THE VECTORCARDIOGRAM (VCG) IN CYSTIC FIBROSIS (CF)

The VCG (Frank system) as an indicator of severity of pulmonary involvement was assessed in 75 patients (pts) with CF. The Shwachman-Kulczycki clinical score(CS), PaO2, right maximum spatial vector(RMSV) and standard pulmonary function tests were performed. The VCG horizontal loops(HL) were classified on the basis of configuration into four groups: normal, mild (increased anterior forces ± small rightward terminal forces), moderate (increased anterior forces with prominent rightward terminal forces or narrow antero-posterior loop) and severe (diminished anterior forces with marked rightward posterior loop displacement). The CS was similar in the normal and mild groups but progressively decreased in the moderate (p<.01) and severe (p<.05) groups. Mean PaO2 for the normal group was 68 mmHg (range 54-76), mild 66 mmHg(57-83), moderate 56 mmHg (48-80)(p<.05) and severe 44 mmHg(30-60)(p<.01). Vital capacity and forced expiratory volumes were significantly lower (p<.01) in the moderate and severe categories when compared to the normal and mild groups. The mean RMSV in the normal group was 0.8 mv(range 0.4-1.1), mild 1.1 mv(0.7-2.2) (p<.02),moderate 1.2 mv(0.7-2.9) (p<101) and in the severe 1.8 mv(0.8-2.7) (p<.01). During the 8 months the study was in progress, 7 pts died all of whom were in the moderate or severe categories, we conclude that there is a significant relationship between right heart involvement assessed by the HL of the VCG and the severity of CF determined by CS, PaO2 and some pulmonary tests.
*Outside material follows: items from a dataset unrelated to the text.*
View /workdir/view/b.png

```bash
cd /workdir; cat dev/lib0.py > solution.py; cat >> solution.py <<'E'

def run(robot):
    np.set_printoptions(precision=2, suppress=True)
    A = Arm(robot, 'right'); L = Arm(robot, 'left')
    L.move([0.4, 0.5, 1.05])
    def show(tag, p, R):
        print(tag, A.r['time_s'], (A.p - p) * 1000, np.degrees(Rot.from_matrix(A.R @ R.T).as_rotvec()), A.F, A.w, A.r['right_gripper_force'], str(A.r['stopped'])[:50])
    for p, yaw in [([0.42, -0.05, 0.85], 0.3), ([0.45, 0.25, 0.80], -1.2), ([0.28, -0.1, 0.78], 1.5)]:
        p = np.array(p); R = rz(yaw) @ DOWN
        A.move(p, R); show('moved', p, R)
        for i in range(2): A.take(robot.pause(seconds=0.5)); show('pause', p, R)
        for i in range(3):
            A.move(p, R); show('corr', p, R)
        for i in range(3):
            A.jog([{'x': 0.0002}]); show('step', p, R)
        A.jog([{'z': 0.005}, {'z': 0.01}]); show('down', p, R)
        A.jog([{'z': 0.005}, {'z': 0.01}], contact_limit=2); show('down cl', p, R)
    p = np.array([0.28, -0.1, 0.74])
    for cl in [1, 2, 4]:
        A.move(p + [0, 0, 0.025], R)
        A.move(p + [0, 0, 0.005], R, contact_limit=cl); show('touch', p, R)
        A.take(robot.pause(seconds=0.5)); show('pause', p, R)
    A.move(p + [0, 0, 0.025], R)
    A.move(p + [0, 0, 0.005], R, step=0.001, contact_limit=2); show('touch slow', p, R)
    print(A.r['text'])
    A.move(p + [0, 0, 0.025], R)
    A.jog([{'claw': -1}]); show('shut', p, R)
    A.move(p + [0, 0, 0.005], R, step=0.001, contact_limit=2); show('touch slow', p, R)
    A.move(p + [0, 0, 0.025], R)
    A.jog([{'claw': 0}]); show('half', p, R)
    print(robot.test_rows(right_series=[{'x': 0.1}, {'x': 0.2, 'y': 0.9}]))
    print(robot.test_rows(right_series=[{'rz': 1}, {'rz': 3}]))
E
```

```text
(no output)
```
AMANTADINE FOR THE PROPHYLAXIS OF INFLUENZA IN PATIENTS WITH CYSTIC FIBROSIS

From January to March 1973, amantadine or placebo was administered in a double-blind fashion to 153 patients with cystic fibrosis, to evaluate its prophylactic efficacy against the A2/England/72 strain of influenza and its toxicity in this group of patients. Influenza vaccine containing A2 (Hong Kong) antigens had been administered to 59 patients during the previous 4 months. Side effects were slightly less common in the control (23) than in the treated (32) group, and only two patients withdrew from the study because of them. Of 38 episodes of acute respiratory illness occurring during the 2 month study period, 21 were in patients receiving amantadine. Their severity was not significantly different in treated and control children. Sera from all patients were tested for antibodies to 5 influenza strains. Only 9 patients had evidence of A2/England/72 infection. Three of the 9 had received amantadine and 4 had received influenza vaccine. All 3 asymptomatic patients had received influenza vaccine. While the low incidence of influenza precluded an evaluation of the efficacy of amantadine, vaccination with A2 (Hong Kong) vaccine appeared to offer protection against illness caused by the A2/England/72 strain. Further serologic studies of the 38 patients with acute respiratory illnesses suggest that viral infections may be important causes of exacerbation of respiratory disease in patients with cystic fibrosis.